Aucune réponse à la crise du coronavirus ne peut négliger l’impératif qui commande de veiller, pour chaque mesure prise au nom de l’Agenda 2030, à ne pas nuire aux autres objectifs, résumé par la formule « Do no harm ». Car les ODD et la pandémie sont indissolublement liés. Il n’est pas possible de dissocier les solutions apportées. Si on investit davantage dans le secteur de la santé, il faut aussitôt compenser par des efforts équivalents en ce qui concerne la pauvreté, la faim, le travail, l’éducation et l’égalité entre les femmes et les hommes. La politique et la société civile doivent être attentives au maintien de ce fragile équilibre entre les différents ODD et rendre visibles ces liens d’interdépendance. Sans cela, les risques de malnutrition, d’échec scolaire et de lacunes de formation, de pauvreté et de chômage ne feront qu’augmenter. Il faut aussi reconnaître que les ODD interagissent avec les autres décisions politiques et juridiques, selon qu’ils sont concrétisés à l’échelon local, régional et international. Enfin, cette mise en œuvre doit être plus étroitement encadrée par le système des droits humains.

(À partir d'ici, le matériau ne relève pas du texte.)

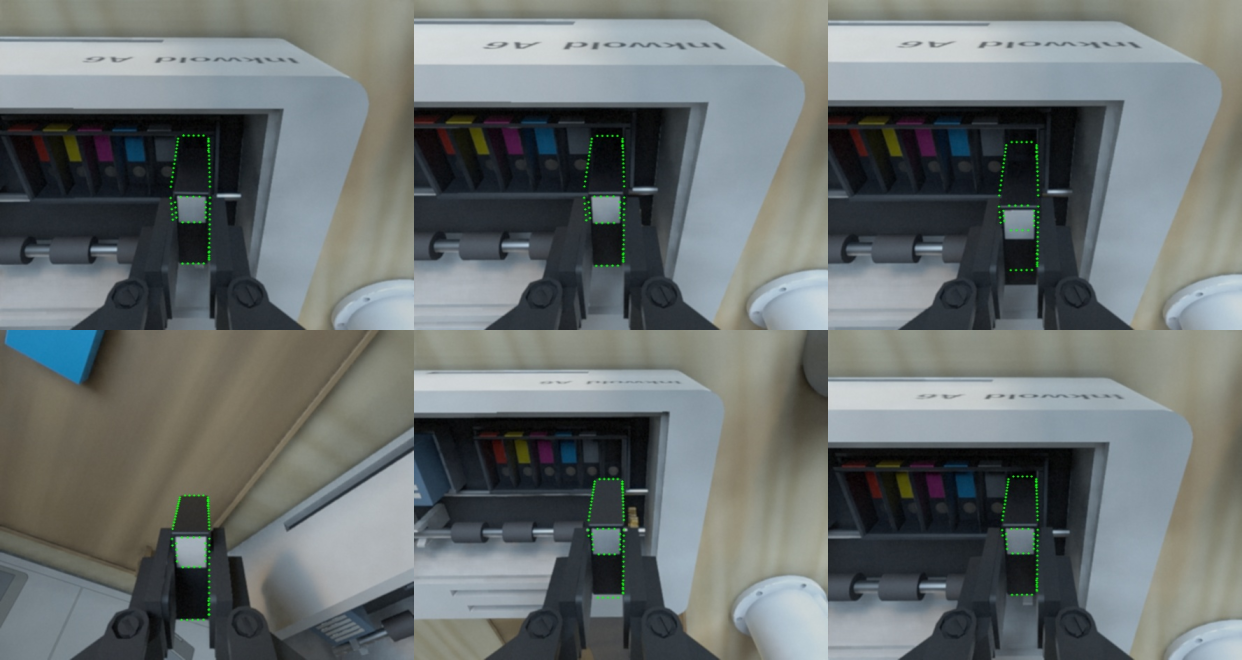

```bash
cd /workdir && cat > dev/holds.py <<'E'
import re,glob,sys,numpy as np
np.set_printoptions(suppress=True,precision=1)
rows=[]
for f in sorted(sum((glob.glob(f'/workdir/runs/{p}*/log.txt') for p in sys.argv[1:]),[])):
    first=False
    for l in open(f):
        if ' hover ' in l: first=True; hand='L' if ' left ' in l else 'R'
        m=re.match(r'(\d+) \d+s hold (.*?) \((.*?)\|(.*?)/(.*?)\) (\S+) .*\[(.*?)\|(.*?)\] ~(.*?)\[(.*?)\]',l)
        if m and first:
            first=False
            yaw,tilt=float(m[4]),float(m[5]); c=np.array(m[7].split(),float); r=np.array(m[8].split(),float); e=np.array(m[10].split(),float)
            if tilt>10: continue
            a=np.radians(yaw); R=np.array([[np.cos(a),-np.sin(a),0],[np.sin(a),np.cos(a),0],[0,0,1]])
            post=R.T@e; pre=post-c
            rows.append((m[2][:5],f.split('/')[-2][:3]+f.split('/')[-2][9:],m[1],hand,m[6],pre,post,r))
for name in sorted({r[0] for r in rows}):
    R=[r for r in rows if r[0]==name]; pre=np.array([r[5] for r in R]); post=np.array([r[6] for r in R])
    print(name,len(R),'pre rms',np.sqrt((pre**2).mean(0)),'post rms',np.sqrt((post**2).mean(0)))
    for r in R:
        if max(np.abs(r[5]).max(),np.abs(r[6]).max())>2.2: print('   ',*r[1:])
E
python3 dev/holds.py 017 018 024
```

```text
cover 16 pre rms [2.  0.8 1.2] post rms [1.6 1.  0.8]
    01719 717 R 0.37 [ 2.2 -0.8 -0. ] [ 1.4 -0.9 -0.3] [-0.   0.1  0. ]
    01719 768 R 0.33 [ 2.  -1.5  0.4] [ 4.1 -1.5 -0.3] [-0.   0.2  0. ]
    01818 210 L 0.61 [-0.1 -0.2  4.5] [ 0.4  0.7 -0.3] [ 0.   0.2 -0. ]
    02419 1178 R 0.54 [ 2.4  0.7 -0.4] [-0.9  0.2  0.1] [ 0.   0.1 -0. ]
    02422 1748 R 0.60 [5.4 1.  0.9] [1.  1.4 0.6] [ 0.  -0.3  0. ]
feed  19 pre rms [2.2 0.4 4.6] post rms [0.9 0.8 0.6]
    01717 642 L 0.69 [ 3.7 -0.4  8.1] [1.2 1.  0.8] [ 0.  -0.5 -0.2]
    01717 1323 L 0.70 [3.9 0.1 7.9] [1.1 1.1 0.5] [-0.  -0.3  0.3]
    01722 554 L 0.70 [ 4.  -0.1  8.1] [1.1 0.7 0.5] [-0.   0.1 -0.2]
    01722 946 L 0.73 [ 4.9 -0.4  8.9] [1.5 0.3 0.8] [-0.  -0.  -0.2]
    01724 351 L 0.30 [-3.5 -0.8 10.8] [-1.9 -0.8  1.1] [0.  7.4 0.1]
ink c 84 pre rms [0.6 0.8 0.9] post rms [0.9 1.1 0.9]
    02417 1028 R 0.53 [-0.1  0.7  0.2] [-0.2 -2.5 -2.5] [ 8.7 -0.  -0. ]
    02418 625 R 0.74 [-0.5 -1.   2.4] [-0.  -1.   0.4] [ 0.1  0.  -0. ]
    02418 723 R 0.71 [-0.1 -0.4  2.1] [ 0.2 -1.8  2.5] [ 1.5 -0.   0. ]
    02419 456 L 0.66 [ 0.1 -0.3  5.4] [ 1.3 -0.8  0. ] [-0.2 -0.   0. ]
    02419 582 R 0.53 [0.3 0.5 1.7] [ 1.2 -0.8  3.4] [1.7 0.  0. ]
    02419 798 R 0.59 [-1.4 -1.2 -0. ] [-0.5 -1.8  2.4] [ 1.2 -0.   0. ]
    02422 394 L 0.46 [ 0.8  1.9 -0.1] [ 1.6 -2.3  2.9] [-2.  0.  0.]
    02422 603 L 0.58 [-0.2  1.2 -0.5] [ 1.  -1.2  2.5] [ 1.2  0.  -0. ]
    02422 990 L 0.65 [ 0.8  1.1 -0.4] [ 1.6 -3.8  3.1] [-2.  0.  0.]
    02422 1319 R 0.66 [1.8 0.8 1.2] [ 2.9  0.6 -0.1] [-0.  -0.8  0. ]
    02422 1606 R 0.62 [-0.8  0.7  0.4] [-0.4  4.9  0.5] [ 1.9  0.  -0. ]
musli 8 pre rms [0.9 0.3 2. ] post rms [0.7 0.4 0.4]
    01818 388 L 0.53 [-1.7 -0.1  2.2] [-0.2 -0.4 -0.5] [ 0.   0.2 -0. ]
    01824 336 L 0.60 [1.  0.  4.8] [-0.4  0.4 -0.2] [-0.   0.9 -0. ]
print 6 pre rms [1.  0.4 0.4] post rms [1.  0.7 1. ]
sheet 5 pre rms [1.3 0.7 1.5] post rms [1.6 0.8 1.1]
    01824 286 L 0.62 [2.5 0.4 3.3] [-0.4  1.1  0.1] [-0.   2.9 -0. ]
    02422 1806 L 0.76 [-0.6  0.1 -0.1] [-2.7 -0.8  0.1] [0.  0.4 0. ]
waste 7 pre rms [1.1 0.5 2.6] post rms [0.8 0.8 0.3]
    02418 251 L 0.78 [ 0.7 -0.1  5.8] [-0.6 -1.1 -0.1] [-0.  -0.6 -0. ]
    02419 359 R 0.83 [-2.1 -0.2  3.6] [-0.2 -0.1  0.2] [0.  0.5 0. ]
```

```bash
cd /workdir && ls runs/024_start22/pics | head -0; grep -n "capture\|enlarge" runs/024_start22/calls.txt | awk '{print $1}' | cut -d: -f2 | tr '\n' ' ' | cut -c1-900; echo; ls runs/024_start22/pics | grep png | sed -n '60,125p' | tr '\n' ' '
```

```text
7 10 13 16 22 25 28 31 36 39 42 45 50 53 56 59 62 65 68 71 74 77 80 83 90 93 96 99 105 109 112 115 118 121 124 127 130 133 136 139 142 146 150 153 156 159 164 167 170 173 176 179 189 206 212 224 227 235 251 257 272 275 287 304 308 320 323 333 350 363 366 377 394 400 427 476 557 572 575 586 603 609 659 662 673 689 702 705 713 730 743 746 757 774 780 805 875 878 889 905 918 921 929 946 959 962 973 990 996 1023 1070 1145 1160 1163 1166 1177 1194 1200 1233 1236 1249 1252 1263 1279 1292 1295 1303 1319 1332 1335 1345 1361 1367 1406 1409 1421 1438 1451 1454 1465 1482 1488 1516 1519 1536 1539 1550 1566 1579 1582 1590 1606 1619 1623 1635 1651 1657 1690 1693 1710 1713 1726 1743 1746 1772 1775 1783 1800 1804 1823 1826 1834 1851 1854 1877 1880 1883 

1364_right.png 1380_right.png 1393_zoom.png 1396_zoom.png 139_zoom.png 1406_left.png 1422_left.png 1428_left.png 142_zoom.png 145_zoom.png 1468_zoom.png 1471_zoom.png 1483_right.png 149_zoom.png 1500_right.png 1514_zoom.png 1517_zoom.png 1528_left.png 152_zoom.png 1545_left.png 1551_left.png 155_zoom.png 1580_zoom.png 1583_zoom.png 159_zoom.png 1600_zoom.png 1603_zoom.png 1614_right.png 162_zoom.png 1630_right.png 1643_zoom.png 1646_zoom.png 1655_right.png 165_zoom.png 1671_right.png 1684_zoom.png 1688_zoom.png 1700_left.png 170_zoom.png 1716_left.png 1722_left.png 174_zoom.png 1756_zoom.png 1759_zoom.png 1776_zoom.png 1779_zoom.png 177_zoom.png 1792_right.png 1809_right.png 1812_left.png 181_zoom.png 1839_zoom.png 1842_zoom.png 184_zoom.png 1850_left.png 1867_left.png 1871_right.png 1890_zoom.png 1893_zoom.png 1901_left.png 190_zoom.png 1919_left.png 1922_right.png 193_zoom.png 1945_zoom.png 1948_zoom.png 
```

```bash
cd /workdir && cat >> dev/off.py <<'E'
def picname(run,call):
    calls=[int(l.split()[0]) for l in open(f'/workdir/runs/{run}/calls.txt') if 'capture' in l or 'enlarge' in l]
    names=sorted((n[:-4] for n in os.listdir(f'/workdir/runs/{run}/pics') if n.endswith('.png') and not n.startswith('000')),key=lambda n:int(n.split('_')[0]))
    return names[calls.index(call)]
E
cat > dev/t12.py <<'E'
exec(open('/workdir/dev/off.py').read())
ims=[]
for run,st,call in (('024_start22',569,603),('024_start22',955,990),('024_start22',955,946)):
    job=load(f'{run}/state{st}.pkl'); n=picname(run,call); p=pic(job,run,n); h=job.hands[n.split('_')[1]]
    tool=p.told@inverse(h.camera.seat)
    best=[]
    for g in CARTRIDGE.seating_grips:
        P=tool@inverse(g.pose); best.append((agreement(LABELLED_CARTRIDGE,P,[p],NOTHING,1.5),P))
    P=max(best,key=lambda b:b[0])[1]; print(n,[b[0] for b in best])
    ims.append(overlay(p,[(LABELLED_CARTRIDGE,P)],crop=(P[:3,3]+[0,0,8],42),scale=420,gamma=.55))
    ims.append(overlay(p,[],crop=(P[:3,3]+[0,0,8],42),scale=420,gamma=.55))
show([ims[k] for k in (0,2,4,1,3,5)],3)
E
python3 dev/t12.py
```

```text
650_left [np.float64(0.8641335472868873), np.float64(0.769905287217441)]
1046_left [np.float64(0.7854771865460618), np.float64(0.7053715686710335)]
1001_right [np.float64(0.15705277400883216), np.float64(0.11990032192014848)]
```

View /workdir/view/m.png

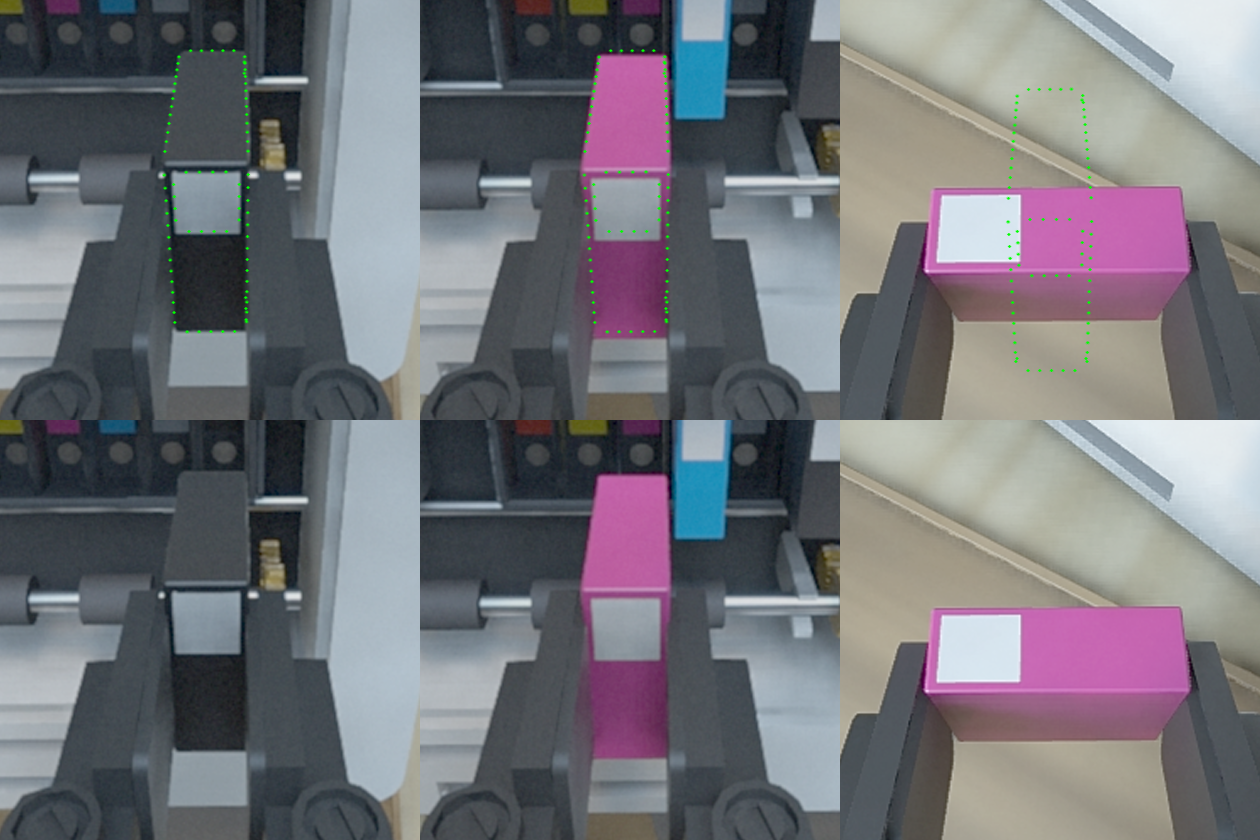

Pour résumer, on peut dire qu’il s’agit là d’une question de gouvernance : les ressources doivent être utilisées de manière à ce que les effets qui en découlent pour tous les ODD apparentés soient positifs et qu’il en résulte des synergies. Les mesures visant à maintenir l’ouverture des écoles et à fournir une prise en charge parascolaire gratuite et des repas aux élèves ont ainsi des effets sur l’ODD 4 (accès à une éducation de qualité), mais aussi sur l’ODD 1 (élimination de la pauvreté), l’ODD 2 (élimination de la faim), l’ODD 5 (égalité des sexes) et l’ODD 8 (croissance économique soutenable).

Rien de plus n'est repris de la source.